音羽山親方は青森県三沢市出身で、中学時代に当時の藤島親方(のち二子山、元大関貴ノ花)にスカウトされ角界入り。1987年の春場所で浪岡の四股名で初土俵を踏み、'91年九州場所で新入幕を果たした。
「二子山親方は、浪岡は黙っていても強くなる、将来の大関、横綱は間違いないとまで踏んでいました。部屋は一人100番くらい稽古する荒稽古で知られていましたが、浪岡は身長196センチと体格にも恵まれ、とにかくよく稽古をしていた。親方が目をかけるのも当然の逸材でしたよ」(元力士)
十両に昇進すると、親方の貴ノ花と本名の浪岡から「貴ノ浪」とした。'93年5月場所には小結、続く7月場所で関脇に昇進。翌年初場所後に大関となり、3月場所では12勝3敗で、曙、貴闘力との優勝決定戦に進出したが、優勝は曙にさらわれた。貴ノ浪らしさを発揮して初優勝したのは、'96年の1月場所だった。
「貴乃花との同部屋対決の優勝決定戦では、貴乃花が切り替えしにくるところを河津掛けで制した。大事な一番で大横綱を大技で破るなんて、貴ノ浪にしかできない芸当ですよ。翌年の11月場所でも再度、貴乃花との同部屋決定戦に臨み上手投げで勝った。

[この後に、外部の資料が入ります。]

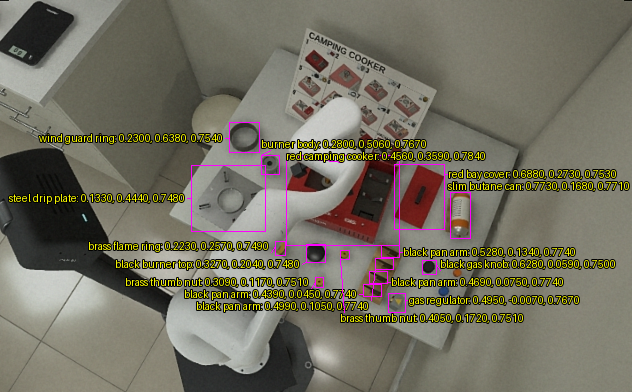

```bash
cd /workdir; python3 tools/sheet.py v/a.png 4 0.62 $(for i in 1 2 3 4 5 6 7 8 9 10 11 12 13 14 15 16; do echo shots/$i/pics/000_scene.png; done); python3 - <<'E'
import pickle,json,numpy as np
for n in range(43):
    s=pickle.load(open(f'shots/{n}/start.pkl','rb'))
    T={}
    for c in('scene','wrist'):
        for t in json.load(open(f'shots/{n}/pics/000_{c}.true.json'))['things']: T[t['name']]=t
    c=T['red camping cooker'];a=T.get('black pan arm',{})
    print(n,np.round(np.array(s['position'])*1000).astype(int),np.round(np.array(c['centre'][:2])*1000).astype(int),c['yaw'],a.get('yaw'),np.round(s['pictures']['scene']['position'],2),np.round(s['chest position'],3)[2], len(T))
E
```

ただ、同じ部屋に強豪力士がひしめき合う状況が窮屈なのか、横綱への執念を感じなかったのが印象的です」(同)
その後、2度の大関陥落を経験し、2004年3月に現役を引退。大関時代から心臓に持病があり、'06年には心房細動、敗血症などで生死をさまよったこともあった。
「とんでもない酒豪で、ピッチャーに氷を入れてブランデーを飲みまくっていた。そんな若い頃からの暴飲がたたったのか、大関時代はすでに心臓を患っていたんです。しかし貴乃花部屋の大番頭で、貴乃花親方が理事長になった暁には事業部長のポストも約束されていた。現役時代の取り口は豪快でしたが、核心をついた解説には定評があり、頭も切れ味抜群だったんです」(相撲関係者)
新しい時代を築く牽引車となる人材だっただけに、若くしての突然の死が惜しまれる。